Gegen fünf Uhr, nach rund 26 Kilometern, kam ich in meiner AirBnB Unterkunft an. Cathy hatte ein riesiges Anwesen. Ein riesiges Haus mit einem riesigen Garten dazu. Und das mitten im Nirgendwo. Wow, ich beneidete Cathy. Als ich die Terasse erreichte, kam Cathy auch schon direkt hinaus und begrüßte mich sehr sehr herzlich. Sie zeigte mir ihren riesigen Yoga-Raum, den ich gerne benutzen konnte. Auch um laut Musik zuhören und abzuzappeln. Das war unheimlich nett, doch dazu war mir heute nicht mehr zu Mute. ? Im ersten Stock hatte ich dann die Wahl zwischen drei Zimmern. Ich durfte wählen. Damit hatte ich nun gar nicht gerechnet. Das war ja eine riesige Wohnung. Zwar befand sich noch einiges in der Renovierung, aber es war schon ganz nett hier. Als ich mich für ein Zimmer entschieden hatte, ließ Cathy mich alleine, sodass ich mich einrichten konnte. Falls ich noch Zeit und Lust habe, kann ich gerne bei ihr mal vorbei kommen, sagte sie mir noch fix.
Da in dem Badezimmer keine Duschvorrichtung installiert war und ich nicht das halbe Badezimmer unter Wasser setzen wollte, entschied ich mich dafür ein schönes heißes Bad zu nehmen. Das hatte ich schon ewig nicht mehr gemacht, und ich war auch eigentlich kein Fan davon. Doch es war herrlich. Die Wärme tat richtig gut und ich konnte super entspannen. Wenn ich die Möglichkeit habe, würde ich nun das Baden stets bevorzugen. ?

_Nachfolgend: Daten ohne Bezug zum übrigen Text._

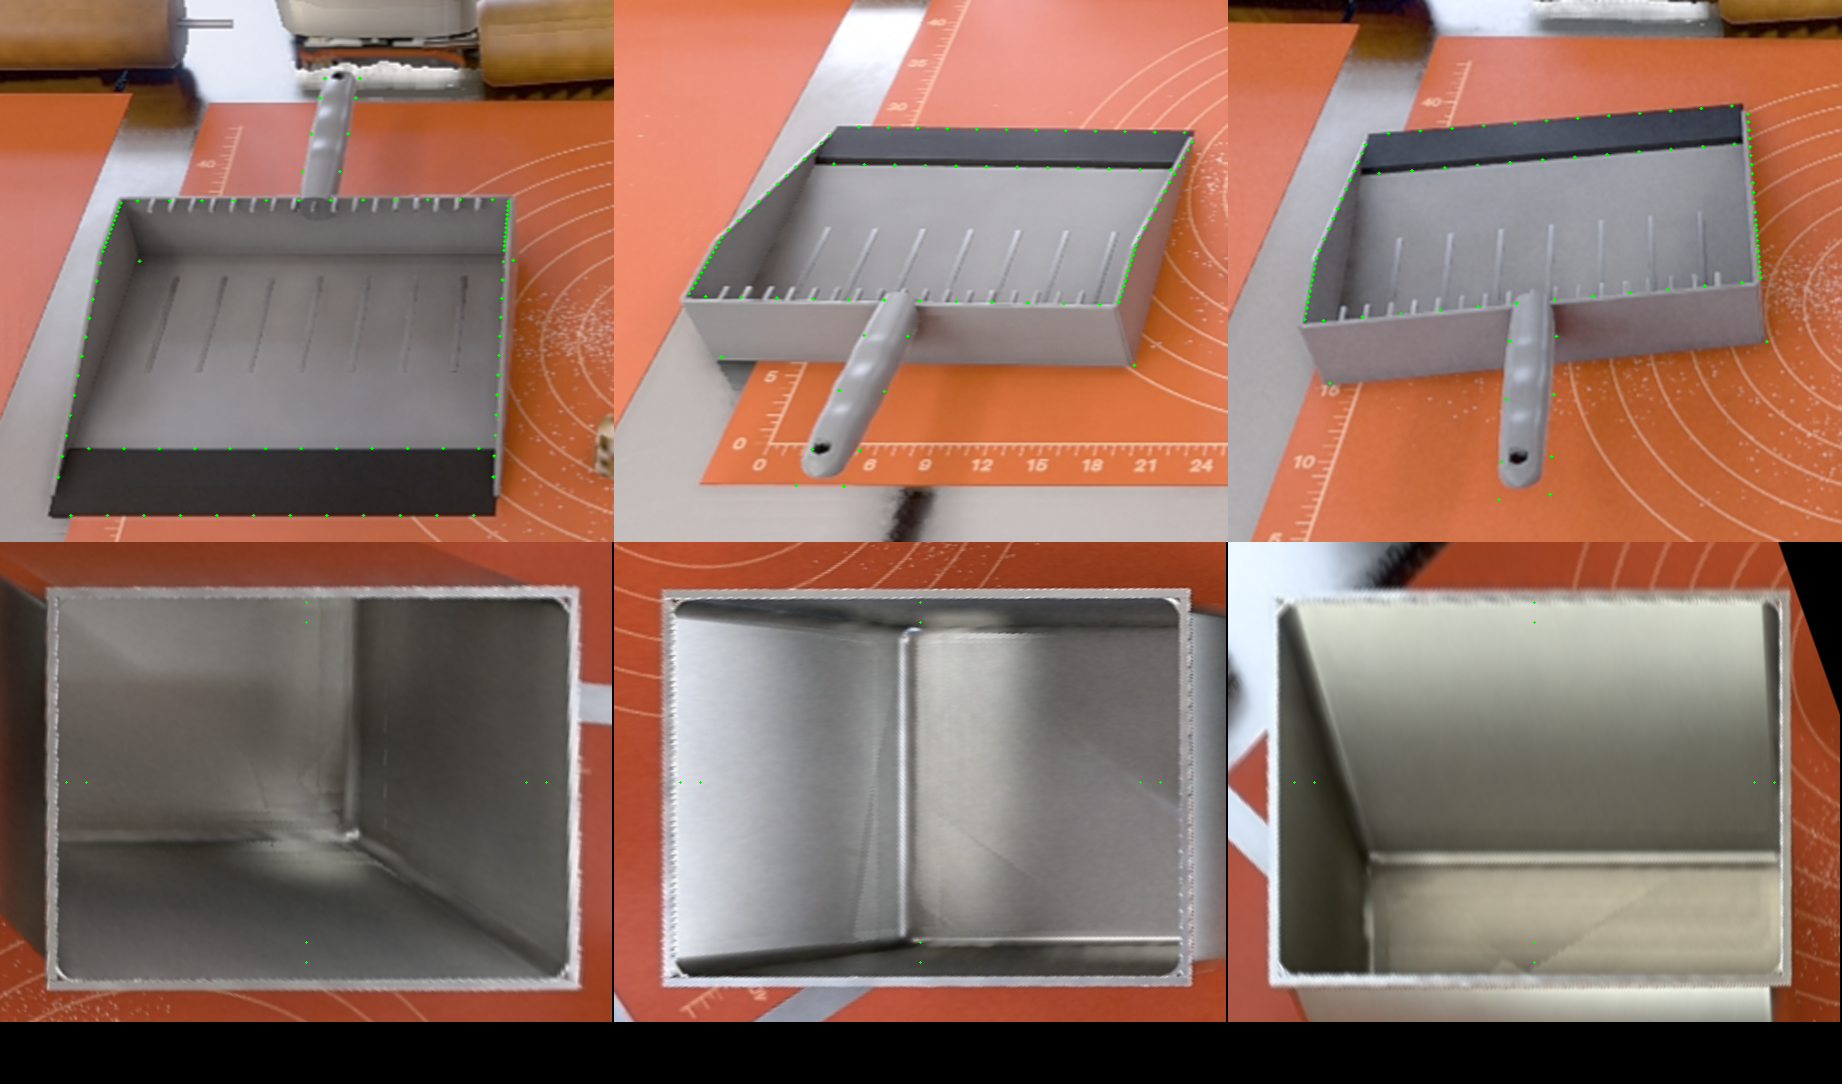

Völlig entspannt aß ich eine Kleinigkeit in der riesigen Küche. Danach klopfte ich an der Tür von Cathy. Ich hatte gedacht, ein kleines Pläuschchen wäre zum Abschluss des Tages doch bestimmt nett. Ich hörte jedoch nichts. Na dann waren sie bestimmt schon am schlafen. Das war allerdings nicht weiter schlimm, denn ich war eh selber richtig müde und verkrümelte mich somit direkt in mein gemütliches Bett.
Willkommen bei der verstecken Kamera?